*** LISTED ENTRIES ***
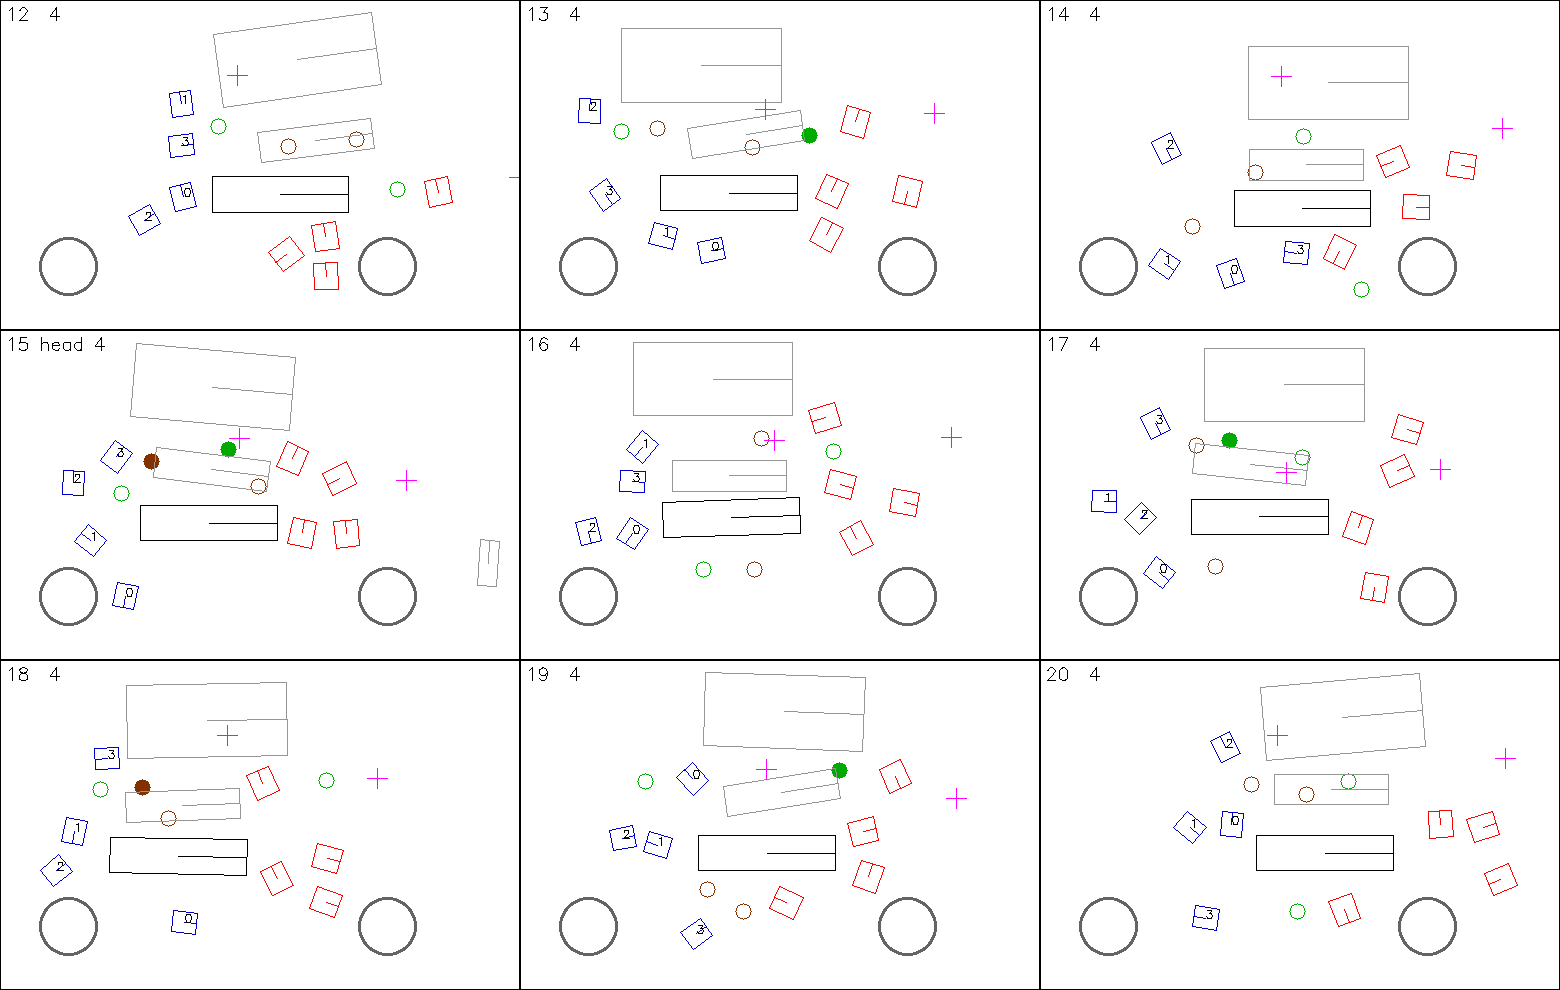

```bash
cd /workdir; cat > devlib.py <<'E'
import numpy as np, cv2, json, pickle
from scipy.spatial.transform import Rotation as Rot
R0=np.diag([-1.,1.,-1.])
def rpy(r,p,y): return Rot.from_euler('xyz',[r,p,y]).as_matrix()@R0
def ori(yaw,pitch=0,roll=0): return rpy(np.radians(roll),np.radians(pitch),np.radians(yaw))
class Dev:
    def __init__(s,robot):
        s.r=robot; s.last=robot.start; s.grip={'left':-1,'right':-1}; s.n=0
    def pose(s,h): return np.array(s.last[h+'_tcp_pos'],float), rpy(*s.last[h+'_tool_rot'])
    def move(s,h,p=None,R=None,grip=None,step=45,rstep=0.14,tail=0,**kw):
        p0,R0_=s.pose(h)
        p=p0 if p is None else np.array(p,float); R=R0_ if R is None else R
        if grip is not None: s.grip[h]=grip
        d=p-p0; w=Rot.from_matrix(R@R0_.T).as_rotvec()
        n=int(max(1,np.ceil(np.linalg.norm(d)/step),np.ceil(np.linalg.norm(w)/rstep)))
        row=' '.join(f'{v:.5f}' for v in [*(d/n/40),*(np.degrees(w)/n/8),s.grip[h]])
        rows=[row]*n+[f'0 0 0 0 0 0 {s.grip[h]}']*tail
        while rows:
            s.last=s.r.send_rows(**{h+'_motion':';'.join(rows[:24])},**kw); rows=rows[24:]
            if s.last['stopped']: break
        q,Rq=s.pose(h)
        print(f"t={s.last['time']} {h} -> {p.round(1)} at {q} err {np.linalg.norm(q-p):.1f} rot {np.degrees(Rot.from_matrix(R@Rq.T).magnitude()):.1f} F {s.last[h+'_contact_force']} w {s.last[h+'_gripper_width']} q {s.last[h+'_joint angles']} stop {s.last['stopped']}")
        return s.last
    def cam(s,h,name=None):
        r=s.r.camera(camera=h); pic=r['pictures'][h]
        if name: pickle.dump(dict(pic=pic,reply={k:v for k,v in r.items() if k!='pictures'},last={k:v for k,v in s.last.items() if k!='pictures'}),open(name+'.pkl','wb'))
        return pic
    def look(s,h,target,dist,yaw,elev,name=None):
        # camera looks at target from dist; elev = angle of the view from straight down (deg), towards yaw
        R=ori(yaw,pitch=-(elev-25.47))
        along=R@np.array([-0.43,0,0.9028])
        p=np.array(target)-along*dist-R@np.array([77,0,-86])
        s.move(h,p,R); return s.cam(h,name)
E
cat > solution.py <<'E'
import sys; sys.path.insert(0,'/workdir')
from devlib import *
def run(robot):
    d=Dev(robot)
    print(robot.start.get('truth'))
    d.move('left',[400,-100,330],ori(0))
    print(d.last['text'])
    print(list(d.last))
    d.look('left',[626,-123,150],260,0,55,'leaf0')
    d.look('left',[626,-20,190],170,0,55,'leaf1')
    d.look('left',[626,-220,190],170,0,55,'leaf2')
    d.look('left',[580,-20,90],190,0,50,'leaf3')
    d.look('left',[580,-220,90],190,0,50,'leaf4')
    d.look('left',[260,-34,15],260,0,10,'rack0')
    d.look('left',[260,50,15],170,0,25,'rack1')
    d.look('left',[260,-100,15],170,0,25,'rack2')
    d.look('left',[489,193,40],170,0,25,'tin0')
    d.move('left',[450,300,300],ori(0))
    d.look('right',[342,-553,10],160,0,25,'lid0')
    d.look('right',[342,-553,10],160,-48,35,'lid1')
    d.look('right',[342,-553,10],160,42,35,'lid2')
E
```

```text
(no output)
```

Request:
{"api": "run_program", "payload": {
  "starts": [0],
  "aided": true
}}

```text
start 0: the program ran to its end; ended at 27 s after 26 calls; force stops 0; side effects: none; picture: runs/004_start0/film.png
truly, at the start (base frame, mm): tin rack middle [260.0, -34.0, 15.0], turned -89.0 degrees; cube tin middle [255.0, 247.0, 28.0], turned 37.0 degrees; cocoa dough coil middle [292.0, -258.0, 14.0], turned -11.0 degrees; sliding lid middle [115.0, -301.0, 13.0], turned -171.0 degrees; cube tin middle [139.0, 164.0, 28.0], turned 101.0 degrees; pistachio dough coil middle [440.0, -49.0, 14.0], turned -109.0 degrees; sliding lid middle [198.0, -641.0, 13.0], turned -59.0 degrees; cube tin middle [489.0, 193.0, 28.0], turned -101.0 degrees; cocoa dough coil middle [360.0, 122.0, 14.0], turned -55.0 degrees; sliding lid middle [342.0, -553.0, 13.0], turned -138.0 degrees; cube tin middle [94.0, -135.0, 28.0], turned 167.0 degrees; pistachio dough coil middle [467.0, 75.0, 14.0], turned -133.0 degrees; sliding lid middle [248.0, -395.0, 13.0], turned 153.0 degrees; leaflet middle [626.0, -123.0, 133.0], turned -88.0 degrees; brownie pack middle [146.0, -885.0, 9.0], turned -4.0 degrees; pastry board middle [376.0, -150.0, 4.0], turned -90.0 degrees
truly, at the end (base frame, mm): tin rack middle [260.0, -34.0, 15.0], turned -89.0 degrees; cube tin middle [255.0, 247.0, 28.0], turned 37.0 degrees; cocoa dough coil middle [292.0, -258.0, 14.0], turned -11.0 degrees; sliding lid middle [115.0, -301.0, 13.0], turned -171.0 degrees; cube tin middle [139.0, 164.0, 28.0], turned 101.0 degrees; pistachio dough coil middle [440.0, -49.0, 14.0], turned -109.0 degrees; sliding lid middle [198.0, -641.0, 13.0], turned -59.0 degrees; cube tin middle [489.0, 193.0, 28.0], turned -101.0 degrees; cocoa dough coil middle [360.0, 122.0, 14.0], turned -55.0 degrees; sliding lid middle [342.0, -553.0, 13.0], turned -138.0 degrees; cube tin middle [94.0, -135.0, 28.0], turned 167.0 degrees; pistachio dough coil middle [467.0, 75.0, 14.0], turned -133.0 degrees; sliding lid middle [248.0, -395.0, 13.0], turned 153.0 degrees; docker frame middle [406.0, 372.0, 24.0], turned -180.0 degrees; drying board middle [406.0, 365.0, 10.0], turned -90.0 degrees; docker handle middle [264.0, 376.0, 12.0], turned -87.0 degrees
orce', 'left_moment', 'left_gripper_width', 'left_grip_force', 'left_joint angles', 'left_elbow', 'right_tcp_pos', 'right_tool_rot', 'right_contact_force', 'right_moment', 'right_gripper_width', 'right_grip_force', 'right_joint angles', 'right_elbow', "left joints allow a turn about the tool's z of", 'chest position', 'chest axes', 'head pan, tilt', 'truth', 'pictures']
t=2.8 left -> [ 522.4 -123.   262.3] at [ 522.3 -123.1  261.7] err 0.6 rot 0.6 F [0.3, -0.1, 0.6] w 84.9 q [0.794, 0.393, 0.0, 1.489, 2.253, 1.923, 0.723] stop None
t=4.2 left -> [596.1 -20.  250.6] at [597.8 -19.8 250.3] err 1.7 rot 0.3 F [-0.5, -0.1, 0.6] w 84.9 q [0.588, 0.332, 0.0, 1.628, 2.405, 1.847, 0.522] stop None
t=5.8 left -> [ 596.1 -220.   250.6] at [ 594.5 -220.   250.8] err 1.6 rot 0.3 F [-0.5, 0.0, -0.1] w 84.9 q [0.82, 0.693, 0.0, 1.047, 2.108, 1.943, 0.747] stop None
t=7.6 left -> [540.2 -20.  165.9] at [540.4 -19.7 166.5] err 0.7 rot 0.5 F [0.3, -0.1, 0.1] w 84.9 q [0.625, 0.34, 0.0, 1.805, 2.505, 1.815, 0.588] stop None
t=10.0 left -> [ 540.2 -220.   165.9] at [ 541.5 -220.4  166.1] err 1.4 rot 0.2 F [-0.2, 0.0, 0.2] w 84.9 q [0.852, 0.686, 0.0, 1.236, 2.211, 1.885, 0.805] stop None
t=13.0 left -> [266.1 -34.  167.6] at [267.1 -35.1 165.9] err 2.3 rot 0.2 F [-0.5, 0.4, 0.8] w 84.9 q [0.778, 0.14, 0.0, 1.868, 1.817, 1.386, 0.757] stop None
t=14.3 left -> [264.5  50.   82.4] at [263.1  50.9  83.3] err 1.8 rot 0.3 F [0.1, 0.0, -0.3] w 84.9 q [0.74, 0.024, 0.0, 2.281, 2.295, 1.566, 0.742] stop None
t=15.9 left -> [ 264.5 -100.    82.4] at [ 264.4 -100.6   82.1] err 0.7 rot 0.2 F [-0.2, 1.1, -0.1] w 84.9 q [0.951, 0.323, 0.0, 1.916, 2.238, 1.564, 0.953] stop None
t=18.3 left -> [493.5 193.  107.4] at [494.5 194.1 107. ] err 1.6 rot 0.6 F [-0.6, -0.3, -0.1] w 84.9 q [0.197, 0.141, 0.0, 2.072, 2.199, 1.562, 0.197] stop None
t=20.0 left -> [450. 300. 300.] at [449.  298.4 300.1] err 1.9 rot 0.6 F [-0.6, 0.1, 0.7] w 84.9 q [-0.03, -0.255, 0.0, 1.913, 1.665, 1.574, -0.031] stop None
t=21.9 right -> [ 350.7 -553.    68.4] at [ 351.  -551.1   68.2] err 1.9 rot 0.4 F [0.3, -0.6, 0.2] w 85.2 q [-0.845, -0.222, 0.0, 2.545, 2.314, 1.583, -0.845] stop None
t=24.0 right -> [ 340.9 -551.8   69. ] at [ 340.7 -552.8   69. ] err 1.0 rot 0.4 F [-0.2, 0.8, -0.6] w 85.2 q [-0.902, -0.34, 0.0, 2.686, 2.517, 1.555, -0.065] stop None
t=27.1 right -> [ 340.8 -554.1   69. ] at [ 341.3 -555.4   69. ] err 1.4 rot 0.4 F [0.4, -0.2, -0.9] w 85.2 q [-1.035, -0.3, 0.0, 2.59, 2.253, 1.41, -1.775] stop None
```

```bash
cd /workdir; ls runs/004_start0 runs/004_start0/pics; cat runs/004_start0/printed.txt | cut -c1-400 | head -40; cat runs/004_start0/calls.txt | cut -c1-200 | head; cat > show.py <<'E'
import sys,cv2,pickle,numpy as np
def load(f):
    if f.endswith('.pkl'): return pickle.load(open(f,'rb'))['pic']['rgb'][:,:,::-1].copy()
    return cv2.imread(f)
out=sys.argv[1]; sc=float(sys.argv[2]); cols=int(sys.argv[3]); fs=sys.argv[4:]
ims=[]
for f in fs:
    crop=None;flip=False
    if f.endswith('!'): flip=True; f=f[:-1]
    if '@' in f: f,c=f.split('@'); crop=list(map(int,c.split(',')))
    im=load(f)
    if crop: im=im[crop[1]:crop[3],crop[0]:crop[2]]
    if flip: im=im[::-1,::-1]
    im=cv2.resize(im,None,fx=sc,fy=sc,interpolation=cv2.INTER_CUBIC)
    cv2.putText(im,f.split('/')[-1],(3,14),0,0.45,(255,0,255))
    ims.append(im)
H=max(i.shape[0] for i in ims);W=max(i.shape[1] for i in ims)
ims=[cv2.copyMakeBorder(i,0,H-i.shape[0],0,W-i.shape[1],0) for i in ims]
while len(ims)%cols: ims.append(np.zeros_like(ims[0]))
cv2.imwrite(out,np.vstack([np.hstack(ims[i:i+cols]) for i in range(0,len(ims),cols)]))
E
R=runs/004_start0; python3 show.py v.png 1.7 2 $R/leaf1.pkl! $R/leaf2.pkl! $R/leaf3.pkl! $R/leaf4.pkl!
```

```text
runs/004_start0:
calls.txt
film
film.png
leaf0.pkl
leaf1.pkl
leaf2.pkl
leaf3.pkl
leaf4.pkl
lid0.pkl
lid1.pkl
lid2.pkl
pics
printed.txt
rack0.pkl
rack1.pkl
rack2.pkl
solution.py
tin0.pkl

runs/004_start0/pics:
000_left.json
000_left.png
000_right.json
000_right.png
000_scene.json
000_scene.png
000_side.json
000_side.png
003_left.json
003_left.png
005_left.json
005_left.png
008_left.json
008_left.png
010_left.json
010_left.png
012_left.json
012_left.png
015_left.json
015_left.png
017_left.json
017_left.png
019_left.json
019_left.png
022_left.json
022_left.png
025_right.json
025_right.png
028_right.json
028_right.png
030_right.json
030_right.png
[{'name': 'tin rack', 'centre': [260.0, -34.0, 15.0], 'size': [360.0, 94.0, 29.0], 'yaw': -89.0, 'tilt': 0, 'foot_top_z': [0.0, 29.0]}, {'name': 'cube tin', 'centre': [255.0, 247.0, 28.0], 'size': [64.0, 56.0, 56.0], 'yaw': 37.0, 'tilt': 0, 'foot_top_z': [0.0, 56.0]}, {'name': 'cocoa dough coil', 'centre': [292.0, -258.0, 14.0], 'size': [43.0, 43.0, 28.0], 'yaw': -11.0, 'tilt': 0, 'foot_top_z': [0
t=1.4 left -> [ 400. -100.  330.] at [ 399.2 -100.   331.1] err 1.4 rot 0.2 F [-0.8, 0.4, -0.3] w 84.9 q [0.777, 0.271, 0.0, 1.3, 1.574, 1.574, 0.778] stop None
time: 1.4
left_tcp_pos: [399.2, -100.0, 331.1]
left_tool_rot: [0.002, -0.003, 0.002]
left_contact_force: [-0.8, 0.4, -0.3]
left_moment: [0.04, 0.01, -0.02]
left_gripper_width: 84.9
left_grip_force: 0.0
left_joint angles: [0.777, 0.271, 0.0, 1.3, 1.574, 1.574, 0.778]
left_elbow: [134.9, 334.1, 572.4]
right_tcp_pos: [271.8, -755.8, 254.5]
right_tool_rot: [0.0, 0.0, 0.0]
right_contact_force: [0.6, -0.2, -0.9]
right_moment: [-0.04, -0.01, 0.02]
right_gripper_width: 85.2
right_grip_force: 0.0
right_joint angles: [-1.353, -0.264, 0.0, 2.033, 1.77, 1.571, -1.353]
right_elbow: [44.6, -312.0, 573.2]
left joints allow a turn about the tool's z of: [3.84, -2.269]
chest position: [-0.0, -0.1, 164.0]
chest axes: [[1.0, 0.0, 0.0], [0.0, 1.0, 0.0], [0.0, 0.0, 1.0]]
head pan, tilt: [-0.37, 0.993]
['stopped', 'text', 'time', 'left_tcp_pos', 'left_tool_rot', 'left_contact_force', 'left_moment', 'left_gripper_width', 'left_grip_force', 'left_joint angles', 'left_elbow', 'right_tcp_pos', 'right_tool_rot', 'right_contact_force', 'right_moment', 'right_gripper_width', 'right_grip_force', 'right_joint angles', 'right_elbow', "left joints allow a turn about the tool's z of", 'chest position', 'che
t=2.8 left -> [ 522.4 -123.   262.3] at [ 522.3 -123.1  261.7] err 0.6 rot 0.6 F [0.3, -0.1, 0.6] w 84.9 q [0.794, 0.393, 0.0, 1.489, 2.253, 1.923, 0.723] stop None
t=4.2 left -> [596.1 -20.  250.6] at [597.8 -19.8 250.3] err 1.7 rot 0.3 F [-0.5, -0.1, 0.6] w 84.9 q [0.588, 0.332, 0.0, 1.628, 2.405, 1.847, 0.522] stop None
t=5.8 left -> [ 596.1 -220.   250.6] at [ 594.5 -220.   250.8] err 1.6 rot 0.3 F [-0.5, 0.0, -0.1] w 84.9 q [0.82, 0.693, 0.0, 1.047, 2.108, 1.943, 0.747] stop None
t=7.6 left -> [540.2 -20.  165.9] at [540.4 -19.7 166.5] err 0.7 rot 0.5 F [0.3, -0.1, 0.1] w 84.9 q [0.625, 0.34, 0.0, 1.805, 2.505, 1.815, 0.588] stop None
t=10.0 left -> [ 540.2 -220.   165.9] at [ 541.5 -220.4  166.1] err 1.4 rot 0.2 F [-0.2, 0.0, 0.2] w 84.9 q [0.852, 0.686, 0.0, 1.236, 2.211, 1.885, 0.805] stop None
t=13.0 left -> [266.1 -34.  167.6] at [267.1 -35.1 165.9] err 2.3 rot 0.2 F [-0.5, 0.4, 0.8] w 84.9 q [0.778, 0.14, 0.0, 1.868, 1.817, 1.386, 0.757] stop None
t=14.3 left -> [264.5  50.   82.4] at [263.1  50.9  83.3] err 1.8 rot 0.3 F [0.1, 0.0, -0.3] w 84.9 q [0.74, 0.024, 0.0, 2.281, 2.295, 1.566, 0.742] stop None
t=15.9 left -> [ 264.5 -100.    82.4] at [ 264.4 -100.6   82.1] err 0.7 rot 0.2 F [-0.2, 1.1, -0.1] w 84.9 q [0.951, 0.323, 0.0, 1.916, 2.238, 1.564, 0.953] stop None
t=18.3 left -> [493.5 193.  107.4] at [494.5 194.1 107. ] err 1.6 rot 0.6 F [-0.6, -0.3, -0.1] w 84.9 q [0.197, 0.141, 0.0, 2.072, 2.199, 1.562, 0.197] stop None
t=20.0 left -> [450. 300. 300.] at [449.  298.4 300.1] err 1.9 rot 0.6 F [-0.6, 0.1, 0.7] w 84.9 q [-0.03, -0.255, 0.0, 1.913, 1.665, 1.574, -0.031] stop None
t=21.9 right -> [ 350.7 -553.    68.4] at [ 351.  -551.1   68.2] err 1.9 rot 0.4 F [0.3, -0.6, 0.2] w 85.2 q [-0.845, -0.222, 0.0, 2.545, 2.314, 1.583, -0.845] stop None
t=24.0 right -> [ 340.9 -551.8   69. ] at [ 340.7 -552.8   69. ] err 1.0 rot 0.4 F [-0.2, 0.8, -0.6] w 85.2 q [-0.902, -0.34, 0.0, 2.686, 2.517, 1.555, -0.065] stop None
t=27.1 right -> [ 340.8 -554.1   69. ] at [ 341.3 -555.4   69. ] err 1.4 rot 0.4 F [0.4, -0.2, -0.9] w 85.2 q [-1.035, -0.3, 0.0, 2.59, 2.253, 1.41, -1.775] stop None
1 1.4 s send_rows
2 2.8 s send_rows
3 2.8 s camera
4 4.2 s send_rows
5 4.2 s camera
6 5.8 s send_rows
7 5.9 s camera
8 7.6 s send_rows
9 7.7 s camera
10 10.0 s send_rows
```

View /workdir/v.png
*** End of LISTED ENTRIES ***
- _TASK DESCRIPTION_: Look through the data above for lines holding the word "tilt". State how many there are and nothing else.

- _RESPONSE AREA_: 3